Robinson moved to withdraw his plea before entry of judgment and thus only needed to satisfy CrR 4.2(f). See A.N.J., 168 Wash.2d at 106, 225 P.3d 956; Codiga, 162 Wash.2d at 923 n. 3, 175 P.3d 1082. If Robinson had moved to withdraw his plea after he was sentenced and the judgment was entered, he would have also had to satisfy CrR 7.8(b), which says in most relevant part that “[on] motion and upon such terms as are just, the court may relieve a party from a final judgment, order, or proceedings for the following reasons: (1) Mistakes ... [or] (5)[a]ny other reason justifying relief from the operation of the judgment.” See Codiga, 162 Wash.2d at 923 n. 3, 175 P.3d 1082. We note in passing that once the judgment and sentence is entered, as it was in Codiga, a one year time clock begins to tick on most issues, and the trial judge has the authority to convert the motion to a personal restraint petition and transfer it to the Court of Appeals. CrR 7.8(b), (c)(2).

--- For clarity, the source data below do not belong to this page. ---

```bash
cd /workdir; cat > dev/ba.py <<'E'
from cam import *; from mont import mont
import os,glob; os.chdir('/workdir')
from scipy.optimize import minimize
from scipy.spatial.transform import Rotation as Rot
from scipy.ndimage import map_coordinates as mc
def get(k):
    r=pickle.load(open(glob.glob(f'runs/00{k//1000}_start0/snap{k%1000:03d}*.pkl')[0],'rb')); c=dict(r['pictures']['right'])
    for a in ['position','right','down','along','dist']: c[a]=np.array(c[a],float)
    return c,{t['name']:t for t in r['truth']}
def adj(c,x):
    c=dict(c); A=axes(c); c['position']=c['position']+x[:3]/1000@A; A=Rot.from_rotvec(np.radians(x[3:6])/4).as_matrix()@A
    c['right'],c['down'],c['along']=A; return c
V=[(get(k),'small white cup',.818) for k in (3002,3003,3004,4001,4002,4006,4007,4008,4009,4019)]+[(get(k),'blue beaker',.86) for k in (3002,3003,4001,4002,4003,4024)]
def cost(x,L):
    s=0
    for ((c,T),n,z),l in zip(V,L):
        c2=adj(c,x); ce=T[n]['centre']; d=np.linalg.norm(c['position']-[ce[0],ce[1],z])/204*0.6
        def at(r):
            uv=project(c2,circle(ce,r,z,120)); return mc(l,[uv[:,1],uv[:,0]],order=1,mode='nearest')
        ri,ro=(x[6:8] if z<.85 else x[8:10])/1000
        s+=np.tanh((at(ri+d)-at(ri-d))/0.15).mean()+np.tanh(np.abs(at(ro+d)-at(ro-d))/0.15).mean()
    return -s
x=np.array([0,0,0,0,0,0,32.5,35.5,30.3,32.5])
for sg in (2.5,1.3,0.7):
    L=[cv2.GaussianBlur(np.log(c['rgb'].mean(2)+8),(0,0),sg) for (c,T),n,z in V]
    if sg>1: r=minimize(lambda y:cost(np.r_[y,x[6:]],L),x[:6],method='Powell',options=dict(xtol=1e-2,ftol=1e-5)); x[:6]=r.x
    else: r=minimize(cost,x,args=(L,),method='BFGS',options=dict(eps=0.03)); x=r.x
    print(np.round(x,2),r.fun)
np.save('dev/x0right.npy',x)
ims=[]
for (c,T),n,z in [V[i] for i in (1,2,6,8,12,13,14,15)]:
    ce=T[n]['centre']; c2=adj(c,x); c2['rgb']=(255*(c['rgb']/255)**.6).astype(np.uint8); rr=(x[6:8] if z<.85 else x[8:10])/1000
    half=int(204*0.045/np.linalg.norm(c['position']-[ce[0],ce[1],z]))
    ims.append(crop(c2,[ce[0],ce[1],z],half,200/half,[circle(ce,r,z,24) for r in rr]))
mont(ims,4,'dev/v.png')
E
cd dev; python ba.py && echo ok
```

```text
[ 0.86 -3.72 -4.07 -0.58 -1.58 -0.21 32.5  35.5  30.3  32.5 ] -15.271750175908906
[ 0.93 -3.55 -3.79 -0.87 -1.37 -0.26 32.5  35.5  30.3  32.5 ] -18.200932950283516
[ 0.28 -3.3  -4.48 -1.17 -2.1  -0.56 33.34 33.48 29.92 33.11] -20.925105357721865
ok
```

¶ 13 Since the Court of Appeals considered this case, we have reviewed the history of the standard we apply to a motion to withdraw a plea. A.N.J., 168 Wash.2d at 106–07, 225 P.3d 956. Prior to the adoption of CrR 4.2(f), this court followed a dual standard for analyzing motions to withdraw pleas depending on when the motion was made. A more liberal standard was applied if the defendant moved to withdraw before sentencing. The motion was addressed to the sound discretion of the court “to be exercised liberally in favor of life and liberty.” State v. Hensley, 20 Wash.2d 95, 101, 145 P.2d 1014 (1944) (citing State v. Cimini, 53 Wash. 268, 101 P. 891 (1909)); former RCW 10.40.175 (1881), repealed by Laws of 1984, ch. 76, § 27. Following the adoption of CrR 4.2(f), we abandoned the dual standard in favor of a singular, and more stringent, standard of allowing “ ‘a defendant to withdraw his plea of guilty whenever it appears that the withdrawal is necessary to correct a manifest injustice.’ ” State v. Taylor, 83 Wash.2d 594, 595, 521 P.2d 699 (1974) (quoting CrR 4.2(f)). We adopted the uniform standard because an examination of other rules connected to CrR 4.2(f) “prevents a court from accepting a plea of guilty until it has ascertained that it was ‘made voluntarily, competently and with an understanding of the nature of the charge and the consequences of the plea.’ ” Taylor, 83 Wash.2d at 596, 521 P.2d 699 (quoting CrR 4.2(d)). Thus, we felt, there were sufficient

safeguards present before a plea was accepted to protect the defendant against involuntary pleas.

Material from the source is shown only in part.